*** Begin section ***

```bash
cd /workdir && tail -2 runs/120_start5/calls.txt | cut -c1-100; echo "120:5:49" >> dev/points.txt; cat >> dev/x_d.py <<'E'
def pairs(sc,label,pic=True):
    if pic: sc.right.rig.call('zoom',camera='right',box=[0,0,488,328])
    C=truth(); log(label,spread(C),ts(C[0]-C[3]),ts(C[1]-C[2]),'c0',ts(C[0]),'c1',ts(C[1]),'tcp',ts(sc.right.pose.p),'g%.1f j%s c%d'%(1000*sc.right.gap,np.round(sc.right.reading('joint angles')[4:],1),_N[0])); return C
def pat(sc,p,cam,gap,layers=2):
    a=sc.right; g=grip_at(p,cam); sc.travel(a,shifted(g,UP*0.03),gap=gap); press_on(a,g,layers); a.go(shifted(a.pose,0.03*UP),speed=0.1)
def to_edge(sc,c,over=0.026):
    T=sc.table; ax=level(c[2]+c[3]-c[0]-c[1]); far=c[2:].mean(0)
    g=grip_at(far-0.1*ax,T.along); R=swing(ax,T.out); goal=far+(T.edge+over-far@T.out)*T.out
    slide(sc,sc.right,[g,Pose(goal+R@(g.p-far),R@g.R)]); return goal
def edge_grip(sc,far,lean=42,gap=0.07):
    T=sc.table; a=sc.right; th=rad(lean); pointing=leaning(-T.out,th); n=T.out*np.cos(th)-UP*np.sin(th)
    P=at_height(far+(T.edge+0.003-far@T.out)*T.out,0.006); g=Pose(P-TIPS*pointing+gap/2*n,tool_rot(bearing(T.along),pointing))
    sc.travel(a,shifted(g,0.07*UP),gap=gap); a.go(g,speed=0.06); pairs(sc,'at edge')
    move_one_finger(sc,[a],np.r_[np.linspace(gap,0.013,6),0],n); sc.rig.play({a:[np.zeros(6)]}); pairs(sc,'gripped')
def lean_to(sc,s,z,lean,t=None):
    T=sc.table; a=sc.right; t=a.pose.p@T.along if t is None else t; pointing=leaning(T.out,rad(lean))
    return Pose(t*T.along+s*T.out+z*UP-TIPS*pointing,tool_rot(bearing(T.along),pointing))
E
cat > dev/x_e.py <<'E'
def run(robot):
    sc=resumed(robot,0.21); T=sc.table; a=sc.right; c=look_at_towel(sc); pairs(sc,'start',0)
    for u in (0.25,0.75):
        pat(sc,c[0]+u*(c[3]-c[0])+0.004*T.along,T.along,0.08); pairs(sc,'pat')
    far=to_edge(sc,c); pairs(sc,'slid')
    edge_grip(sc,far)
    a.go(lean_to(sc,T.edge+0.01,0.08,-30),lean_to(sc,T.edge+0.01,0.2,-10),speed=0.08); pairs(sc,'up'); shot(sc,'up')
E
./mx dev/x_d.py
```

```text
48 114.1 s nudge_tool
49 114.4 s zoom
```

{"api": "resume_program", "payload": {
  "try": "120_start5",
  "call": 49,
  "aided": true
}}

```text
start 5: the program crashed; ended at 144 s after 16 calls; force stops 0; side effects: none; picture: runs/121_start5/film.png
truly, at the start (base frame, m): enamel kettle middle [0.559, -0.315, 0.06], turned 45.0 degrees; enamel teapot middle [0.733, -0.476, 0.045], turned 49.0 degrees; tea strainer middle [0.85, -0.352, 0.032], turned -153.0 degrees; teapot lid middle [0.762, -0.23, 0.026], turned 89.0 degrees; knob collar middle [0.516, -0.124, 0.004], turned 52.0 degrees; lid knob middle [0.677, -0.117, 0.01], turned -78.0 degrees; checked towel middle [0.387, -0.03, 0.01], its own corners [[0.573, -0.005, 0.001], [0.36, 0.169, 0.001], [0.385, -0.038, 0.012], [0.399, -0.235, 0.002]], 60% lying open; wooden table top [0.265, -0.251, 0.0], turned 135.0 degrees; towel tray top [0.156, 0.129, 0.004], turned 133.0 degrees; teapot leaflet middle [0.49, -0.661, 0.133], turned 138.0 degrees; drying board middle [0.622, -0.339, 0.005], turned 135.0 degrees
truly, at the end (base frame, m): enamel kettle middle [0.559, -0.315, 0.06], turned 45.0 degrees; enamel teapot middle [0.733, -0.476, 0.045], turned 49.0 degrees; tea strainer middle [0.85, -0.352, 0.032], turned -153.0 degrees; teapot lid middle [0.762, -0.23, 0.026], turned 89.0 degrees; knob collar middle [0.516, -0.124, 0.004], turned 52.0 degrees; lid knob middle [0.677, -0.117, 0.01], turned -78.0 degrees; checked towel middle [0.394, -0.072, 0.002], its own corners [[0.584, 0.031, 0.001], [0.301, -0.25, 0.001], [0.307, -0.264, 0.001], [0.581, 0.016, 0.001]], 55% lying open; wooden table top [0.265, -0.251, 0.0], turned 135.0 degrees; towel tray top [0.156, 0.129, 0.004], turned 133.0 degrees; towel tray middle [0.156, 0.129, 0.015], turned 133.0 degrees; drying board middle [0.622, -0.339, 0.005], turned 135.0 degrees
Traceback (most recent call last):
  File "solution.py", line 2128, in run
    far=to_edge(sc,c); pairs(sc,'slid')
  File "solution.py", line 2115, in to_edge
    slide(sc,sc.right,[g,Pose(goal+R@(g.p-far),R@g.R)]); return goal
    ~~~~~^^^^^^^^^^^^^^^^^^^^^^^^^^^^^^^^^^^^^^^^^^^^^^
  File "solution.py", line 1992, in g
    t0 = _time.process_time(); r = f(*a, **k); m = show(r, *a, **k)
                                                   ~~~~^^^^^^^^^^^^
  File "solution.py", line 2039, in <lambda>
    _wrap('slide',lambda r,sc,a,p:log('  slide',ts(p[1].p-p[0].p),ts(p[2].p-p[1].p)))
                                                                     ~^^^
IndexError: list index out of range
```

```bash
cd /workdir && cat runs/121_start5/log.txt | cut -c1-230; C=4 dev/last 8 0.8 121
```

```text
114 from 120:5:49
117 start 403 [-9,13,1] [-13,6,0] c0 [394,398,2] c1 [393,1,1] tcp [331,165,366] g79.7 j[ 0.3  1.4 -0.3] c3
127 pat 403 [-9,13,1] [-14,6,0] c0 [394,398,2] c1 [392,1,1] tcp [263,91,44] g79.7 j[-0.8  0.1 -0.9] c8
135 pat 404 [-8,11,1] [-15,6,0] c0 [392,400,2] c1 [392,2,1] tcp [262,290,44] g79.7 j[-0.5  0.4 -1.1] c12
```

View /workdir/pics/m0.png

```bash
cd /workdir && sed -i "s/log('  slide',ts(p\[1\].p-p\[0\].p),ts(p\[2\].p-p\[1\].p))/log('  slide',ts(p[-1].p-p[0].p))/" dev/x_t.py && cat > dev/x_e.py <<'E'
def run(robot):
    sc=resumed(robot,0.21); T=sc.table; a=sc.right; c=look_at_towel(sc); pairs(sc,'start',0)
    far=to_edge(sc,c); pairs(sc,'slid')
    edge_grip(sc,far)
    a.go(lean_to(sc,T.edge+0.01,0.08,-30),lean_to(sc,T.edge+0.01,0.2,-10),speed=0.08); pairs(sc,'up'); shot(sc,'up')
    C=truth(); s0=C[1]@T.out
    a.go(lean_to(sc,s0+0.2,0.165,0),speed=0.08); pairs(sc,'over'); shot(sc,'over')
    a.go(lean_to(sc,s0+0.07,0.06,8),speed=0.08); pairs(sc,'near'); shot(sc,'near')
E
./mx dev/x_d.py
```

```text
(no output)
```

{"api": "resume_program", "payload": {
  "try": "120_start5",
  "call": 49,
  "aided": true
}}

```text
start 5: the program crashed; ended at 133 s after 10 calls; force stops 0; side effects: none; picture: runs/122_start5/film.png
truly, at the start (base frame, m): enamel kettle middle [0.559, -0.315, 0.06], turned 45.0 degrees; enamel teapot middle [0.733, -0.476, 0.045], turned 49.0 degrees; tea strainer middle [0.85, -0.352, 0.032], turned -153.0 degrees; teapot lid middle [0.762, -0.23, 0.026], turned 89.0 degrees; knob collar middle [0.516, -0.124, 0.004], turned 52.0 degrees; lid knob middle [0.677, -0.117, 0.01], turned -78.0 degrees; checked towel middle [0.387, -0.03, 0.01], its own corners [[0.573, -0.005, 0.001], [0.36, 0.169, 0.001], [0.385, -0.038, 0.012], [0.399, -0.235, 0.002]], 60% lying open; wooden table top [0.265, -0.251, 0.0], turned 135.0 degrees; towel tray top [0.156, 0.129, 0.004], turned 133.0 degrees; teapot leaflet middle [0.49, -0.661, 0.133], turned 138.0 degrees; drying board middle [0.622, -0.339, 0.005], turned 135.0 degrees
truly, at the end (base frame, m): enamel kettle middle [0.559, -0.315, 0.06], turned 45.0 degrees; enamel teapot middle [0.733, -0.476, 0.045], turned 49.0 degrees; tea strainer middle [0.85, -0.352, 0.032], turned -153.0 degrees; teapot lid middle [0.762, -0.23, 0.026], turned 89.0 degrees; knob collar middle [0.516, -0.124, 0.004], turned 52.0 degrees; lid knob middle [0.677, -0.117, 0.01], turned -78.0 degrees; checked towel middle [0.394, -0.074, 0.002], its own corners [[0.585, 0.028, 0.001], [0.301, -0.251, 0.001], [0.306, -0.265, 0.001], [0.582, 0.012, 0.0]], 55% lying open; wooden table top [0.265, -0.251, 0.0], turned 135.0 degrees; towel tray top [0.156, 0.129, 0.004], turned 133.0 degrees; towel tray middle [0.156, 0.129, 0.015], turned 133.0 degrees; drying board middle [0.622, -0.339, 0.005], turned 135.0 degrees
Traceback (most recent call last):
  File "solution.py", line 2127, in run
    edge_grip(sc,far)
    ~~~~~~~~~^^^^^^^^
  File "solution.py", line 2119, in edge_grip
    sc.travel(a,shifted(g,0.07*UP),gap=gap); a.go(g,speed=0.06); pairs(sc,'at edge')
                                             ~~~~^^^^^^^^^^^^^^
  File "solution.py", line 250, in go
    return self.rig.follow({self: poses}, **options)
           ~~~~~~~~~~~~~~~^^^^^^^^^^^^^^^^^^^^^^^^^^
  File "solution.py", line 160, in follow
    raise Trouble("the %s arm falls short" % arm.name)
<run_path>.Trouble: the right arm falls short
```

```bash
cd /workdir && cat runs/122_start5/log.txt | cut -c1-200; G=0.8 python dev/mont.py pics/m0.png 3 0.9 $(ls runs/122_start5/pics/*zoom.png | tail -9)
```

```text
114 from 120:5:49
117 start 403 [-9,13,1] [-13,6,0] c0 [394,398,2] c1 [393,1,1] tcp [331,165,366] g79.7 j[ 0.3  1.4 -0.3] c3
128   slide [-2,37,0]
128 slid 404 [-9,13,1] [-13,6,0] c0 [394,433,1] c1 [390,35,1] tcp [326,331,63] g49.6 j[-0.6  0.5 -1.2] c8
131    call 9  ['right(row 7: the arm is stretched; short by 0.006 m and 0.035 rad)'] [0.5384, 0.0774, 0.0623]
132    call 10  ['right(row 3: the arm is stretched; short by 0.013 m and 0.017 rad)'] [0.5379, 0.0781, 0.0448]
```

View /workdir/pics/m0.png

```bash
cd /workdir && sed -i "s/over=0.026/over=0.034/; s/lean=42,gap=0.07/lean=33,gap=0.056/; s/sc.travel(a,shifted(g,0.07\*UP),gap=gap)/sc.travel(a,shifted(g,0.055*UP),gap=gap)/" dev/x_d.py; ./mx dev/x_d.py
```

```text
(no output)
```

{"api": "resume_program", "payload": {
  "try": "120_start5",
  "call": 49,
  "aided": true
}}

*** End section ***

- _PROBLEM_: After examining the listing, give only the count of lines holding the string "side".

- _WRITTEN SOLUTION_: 2